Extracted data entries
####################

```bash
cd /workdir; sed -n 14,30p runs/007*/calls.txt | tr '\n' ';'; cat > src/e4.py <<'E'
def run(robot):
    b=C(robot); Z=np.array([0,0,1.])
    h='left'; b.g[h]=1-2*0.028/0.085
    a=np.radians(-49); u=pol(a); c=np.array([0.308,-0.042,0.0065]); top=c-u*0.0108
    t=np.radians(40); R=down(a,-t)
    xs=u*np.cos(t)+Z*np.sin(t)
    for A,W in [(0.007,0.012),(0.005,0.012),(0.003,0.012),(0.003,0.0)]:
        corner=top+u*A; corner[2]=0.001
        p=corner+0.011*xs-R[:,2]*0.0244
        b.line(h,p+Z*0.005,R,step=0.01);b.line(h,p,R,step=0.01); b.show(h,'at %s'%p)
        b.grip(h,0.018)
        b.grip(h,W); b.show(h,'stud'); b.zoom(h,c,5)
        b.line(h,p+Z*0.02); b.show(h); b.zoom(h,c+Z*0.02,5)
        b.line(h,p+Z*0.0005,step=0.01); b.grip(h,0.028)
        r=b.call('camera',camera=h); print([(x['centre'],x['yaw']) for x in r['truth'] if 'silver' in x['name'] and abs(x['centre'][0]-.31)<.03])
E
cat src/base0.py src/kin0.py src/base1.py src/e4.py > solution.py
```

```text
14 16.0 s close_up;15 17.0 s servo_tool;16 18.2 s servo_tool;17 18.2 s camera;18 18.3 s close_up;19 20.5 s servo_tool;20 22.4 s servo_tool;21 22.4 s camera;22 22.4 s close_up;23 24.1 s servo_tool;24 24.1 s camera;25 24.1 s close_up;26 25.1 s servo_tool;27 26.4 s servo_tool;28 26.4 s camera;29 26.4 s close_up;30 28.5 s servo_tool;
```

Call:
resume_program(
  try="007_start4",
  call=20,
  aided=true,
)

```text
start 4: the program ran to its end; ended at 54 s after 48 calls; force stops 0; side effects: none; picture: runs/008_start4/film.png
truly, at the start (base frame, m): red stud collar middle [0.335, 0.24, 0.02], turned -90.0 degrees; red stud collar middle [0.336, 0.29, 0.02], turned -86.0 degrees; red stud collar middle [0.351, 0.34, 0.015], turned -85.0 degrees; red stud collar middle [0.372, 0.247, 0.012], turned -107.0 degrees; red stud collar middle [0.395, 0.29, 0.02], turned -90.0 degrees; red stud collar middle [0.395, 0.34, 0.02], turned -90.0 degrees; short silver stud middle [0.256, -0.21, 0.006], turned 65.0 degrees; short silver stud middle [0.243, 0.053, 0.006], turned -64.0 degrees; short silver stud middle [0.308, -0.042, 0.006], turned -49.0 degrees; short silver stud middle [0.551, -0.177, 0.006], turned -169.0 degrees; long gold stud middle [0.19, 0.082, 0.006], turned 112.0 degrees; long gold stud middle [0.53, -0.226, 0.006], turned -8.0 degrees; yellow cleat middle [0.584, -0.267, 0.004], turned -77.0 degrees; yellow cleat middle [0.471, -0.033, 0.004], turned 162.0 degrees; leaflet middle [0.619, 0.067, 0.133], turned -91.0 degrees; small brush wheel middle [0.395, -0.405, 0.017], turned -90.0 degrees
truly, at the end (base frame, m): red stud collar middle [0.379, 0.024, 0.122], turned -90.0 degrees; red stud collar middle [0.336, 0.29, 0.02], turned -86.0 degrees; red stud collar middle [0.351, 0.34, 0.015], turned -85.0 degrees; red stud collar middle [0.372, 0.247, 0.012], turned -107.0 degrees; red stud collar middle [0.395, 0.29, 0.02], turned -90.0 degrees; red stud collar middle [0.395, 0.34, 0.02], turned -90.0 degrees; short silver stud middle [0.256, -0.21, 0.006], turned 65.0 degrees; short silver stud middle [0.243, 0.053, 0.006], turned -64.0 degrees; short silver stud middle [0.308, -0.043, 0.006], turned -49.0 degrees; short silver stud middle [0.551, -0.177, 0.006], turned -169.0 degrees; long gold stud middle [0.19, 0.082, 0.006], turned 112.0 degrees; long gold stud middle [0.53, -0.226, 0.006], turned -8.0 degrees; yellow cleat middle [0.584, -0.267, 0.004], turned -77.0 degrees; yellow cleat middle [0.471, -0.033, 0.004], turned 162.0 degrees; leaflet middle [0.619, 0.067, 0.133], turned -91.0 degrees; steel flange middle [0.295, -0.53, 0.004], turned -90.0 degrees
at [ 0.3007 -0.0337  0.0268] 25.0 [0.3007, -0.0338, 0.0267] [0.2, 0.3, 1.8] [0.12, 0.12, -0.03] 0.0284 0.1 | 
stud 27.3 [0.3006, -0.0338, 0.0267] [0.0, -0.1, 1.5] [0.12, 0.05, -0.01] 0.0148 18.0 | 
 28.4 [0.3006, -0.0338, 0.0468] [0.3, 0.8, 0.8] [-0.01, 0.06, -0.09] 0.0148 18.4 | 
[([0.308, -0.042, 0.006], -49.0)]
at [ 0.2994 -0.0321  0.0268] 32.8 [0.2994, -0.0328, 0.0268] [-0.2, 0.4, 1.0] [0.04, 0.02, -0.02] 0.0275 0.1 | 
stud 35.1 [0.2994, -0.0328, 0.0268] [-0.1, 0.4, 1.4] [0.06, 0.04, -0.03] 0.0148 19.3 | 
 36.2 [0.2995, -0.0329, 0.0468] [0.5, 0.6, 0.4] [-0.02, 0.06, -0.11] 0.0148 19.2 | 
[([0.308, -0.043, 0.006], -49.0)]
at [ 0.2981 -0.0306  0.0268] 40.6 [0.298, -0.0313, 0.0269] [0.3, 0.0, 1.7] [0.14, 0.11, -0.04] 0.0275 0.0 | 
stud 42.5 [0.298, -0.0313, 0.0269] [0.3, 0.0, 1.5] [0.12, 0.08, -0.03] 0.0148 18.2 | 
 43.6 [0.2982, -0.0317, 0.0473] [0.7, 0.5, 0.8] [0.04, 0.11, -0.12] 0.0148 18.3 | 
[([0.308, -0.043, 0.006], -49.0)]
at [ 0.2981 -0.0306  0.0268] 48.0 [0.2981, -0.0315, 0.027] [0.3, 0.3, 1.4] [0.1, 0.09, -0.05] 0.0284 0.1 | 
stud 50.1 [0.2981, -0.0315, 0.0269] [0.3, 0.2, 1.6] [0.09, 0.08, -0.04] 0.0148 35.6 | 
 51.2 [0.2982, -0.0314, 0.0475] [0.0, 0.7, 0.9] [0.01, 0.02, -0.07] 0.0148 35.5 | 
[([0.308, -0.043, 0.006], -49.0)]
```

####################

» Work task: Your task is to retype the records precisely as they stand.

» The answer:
```bash
cd /workdir; sed -n 14,30p runs/007*/calls.txt | tr '\n' ';'; cat > src/e4.py <<'E'
def run(robot):
    b=C(robot); Z=np.array([0,0,1.])
    h='left'; b.g[h]=1-2*0.028/0.085
    a=np.radians(-49); u=pol(a); c=np.array([0.308,-0.042,0.0065]); top=c-u*0.0108
    t=np.radians(40); R=down(a,-t)
    xs=u*np.cos(t)+Z*np.sin(t)
    for A,W in [(0.007,0.012),(0.005,0.012),(0.003,0.012),(0.003,0.0)]:
        corner=top+u*A; corner[2]=0.001
        p=corner+0.011*xs-R[:,2]*0.0244
        b.line(h,p+Z*0.005,R,step=0.01);b.line(h,p,R,step=0.01); b.show(h,'at %s'%p)
        b.grip(h,0.018)
        b.grip(h,W); b.show(h,'stud'); b.zoom(h,c,5)
        b.line(h,p+Z*0.02); b.show(h); b.zoom(h,c+Z*0.02,5)
        b.line(h,p+Z*0.0005,step=0.01); b.grip(h,0.028)
        r=b.call('camera',camera=h); print([(x['centre'],x['yaw']) for x in r['truth'] if 'silver' in x['name'] and abs(x['centre'][0]-.31)<.03])
E
cat src/base0.py src/kin0.py src/base1.py src/e4.py > solution.py
```

```text
14 16.0 s close_up;15 17.0 s servo_tool;16 18.2 s servo_tool;17 18.2 s camera;18 18.3 s close_up;19 20.5 s servo_tool;20 22.4 s servo_tool;21 22.4 s camera;22 22.4 s close_up;23 24.1 s servo_tool;24 24.1 s camera;25 24.1 s close_up;26 25.1 s servo_tool;27 26.4 s servo_tool;28 26.4 s camera;29 26.4 s close_up;30 28.5 s servo_tool;
```

Call:
resume_program(
  try="007_start4",
  call=20,
  aided=true,
)

```text
start 4: the program ran to its end; ended at 54 s after 48 calls; force stops 0; side effects: none; picture: runs/008_start4/film.png
truly, at the start (base frame, m): red stud collar middle [0.335, 0.24, 0.02], turned -90.0 degrees; red stud collar middle [0.336, 0.29, 0.02], turned -86.0 degrees; red stud collar middle [0.351, 0.34, 0.015], turned -85.0 degrees; red stud collar middle [0.372, 0.247, 0.012], turned -107.0 degrees; red stud collar middle [0.395, 0.29, 0.02], turned -90.0 degrees; red stud collar middle [0.395, 0.34, 0.02], turned -90.0 degrees; short silver stud middle [0.256, -0.21, 0.006], turned 65.0 degrees; short silver stud middle [0.243, 0.053, 0.006], turned -64.0 degrees; short silver stud middle [0.308, -0.042, 0.006], turned -49.0 degrees; short silver stud middle [0.551, -0.177, 0.006], turned -169.0 degrees; long gold stud middle [0.19, 0.082, 0.006], turned 112.0 degrees; long gold stud middle [0.53, -0.226, 0.006], turned -8.0 degrees; yellow cleat middle [0.584, -0.267, 0.004], turned -77.0 degrees; yellow cleat middle [0.471, -0.033, 0.004], turned 162.0 degrees; leaflet middle [0.619, 0.067, 0.133], turned -91.0 degrees; small brush wheel middle [0.395, -0.405, 0.017], turned -90.0 degrees
truly, at the end (base frame, m): red stud collar middle [0.379, 0.024, 0.122], turned -90.0 degrees; red stud collar middle [0.336, 0.29, 0.02], turned -86.0 degrees; red stud collar middle [0.351, 0.34, 0.015], turned -85.0 degrees; red stud collar middle [0.372, 0.247, 0.012], turned -107.0 degrees; red stud collar middle [0.395, 0.29, 0.02], turned -90.0 degrees; red stud collar middle [0.395, 0.34, 0.02], turned -90.0 degrees; short silver stud middle [0.256, -0.21, 0.006], turned 65.0 degrees; short silver stud middle [0.243, 0.053, 0.006], turned -64.0 degrees; short silver stud middle [0.308, -0.043, 0.006], turned -49.0 degrees; short silver stud middle [0.551, -0.177, 0.006], turned -169.0 degrees; long gold stud middle [0.19, 0.082, 0.006], turned 112.0 degrees; long gold stud middle [0.53, -0.226, 0.006], turned -8.0 degrees; yellow cleat middle [0.584, -0.267, 0.004], turned -77.0 degrees; yellow cleat middle [0.471, -0.033, 0.004], turned 162.0 degrees; leaflet middle [0.619, 0.067, 0.133], turned -91.0 degrees; steel flange middle [0.295, -0.53, 0.004], turned -90.0 degrees
at [ 0.3007 -0.0337  0.0268] 25.0 [0.3007, -0.0338, 0.0267] [0.2, 0.3, 1.8] [0.12, 0.12, -0.03] 0.0284 0.1 | 
stud 27.3 [0.3006, -0.0338, 0.0267] [0.0, -0.1, 1.5] [0.12, 0.05, -0.01] 0.0148 18.0 | 
 28.4 [0.3006, -0.0338, 0.0468] [0.3, 0.8, 0.8] [-0.01, 0.06, -0.09] 0.0148 18.4 | 
[([0.308, -0.042, 0.006], -49.0)]
at [ 0.2994 -0.0321  0.0268] 32.8 [0.2994, -0.0328, 0.0268] [-0.2, 0.4, 1.0] [0.04, 0.02, -0.02] 0.0275 0.1 | 
stud 35.1 [0.2994, -0.0328, 0.0268] [-0.1, 0.4, 1.4] [0.06, 0.04, -0.03] 0.0148 19.3 | 
 36.2 [0.2995, -0.0329, 0.0468] [0.5, 0.6, 0.4] [-0.02, 0.06, -0.11] 0.0148 19.2 | 
[([0.308, -0.043, 0.006], -49.0)]
at [ 0.2981 -0.0306  0.0268] 40.6 [0.298, -0.0313, 0.0269] [0.3, 0.0, 1.7] [0.14, 0.11, -0.04] 0.0275 0.0 | 
stud 42.5 [0.298, -0.0313, 0.0269] [0.3, 0.0, 1.5] [0.12, 0.08, -0.03] 0.0148 18.2 | 
 43.6 [0.2982, -0.0317, 0.0473] [0.7, 0.5, 0.8] [0.04, 0.11, -0.12] 0.0148 18.3 | 
[([0.308, -0.043, 0.006], -49.0)]
at [ 0.2981 -0.0306  0.0268] 48.0 [0.2981, -0.0315, 0.027] [0.3, 0.3, 1.4] [0.1, 0.09, -0.05] 0.0284 0.1 | 
stud 50.1 [0.2981, -0.0315, 0.0269] [0.3, 0.2, 1.6] [0.09, 0.08, -0.04] 0.0148 35.6 | 
 51.2 [0.2982, -0.0314, 0.0475] [0.0, 0.7, 0.9] [0.01, 0.02, -0.07] 0.0148 35.5 | 
[([0.308, -0.043, 0.006], -49.0)]
```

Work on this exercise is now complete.